Did you view the video?

Those vehicles don't appear to be "well worn".


The guy who I know was on the ground in Pakistan and Afghanistan. Since he was there, I'll take his word for how things were when he left in 2018/2019. He was there as a government employee and after he retired from civil service he worked for a vehicle maintenance contractor. He told me months ago that once the maintenance contractors left and there wasn't a steady stream of common or heavy repair parts being trucked through Pakistand or ighter critical parts being air lifted into Bagrum, the Afghan military's ground and air transportation would only last for a few months before they had to start cannibalizing the different vehicle types. He told me that the Afghans could just barely maintain basic vehicles and had little chance of maintaining sophisticated weapons systems once they started to go down.

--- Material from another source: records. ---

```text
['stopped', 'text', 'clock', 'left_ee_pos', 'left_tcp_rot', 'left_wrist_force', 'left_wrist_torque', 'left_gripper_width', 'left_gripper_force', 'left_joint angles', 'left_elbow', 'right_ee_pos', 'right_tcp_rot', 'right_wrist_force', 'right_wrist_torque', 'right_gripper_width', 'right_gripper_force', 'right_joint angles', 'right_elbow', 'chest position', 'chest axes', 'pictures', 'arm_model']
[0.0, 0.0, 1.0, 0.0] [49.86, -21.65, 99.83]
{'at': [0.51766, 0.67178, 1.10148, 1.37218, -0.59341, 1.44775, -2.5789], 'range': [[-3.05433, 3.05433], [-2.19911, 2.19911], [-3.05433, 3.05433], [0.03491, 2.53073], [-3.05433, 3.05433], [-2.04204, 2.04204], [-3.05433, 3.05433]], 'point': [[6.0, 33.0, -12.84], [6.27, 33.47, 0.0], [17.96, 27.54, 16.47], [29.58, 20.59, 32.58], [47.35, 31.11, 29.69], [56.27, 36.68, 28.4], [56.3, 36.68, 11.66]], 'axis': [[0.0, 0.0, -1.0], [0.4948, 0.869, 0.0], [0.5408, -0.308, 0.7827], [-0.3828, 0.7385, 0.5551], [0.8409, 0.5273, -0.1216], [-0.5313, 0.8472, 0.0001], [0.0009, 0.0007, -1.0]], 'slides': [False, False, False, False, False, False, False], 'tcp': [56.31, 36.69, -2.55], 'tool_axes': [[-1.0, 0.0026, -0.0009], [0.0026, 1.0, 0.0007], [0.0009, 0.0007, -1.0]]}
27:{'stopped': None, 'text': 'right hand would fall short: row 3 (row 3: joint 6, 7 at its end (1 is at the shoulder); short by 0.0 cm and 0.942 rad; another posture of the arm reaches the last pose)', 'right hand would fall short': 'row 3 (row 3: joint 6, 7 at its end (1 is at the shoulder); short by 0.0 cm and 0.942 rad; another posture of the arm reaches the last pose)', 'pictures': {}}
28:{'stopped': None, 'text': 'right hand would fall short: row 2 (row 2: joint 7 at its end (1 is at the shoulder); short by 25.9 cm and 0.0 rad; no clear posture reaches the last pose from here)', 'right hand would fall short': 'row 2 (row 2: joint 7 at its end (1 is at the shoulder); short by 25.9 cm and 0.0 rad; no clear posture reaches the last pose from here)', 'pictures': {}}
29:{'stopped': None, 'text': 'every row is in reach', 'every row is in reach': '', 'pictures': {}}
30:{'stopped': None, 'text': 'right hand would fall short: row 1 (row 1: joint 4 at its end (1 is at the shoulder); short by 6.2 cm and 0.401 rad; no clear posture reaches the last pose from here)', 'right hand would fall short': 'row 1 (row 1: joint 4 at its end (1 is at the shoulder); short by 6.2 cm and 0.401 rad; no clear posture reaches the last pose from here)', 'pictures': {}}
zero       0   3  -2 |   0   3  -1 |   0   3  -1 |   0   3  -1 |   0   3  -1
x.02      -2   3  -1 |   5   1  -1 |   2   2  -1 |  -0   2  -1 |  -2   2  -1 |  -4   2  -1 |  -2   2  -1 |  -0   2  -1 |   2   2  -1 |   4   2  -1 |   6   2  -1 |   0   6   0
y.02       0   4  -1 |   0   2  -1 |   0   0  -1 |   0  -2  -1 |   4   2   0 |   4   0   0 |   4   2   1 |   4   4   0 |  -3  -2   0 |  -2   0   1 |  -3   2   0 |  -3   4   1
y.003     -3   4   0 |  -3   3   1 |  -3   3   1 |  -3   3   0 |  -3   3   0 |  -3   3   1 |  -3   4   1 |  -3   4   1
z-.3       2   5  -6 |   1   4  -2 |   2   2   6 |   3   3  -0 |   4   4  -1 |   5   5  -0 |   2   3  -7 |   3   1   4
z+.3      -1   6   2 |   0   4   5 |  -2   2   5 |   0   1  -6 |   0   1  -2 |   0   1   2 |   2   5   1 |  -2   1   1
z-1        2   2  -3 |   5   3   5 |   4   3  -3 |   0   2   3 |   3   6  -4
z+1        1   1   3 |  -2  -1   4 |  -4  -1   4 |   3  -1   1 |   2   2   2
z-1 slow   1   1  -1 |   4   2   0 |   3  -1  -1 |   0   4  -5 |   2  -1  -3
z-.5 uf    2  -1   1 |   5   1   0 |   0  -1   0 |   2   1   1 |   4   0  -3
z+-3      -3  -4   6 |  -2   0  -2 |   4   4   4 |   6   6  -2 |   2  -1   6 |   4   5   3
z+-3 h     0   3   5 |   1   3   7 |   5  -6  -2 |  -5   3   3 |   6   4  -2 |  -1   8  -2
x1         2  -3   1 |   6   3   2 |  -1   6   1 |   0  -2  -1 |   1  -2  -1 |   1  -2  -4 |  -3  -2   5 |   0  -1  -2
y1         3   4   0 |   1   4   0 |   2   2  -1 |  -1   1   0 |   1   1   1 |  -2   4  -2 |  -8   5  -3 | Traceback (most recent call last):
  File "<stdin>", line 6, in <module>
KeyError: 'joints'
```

The Afghans did the same thing after the Soviets left, ran the vehicles until they didn't run and then cannibalize the fleet to keep fewer and fewer vehciles running. I read somewhere that the Paks are buying, or trying to buy, weapons from the Afghans as a means by which to keep those weapons out of the hands of the Pak terrorist organizations that operate in the Federally Administrated Tribal Ares on the border with Afghanistan.

Or so it seems to me.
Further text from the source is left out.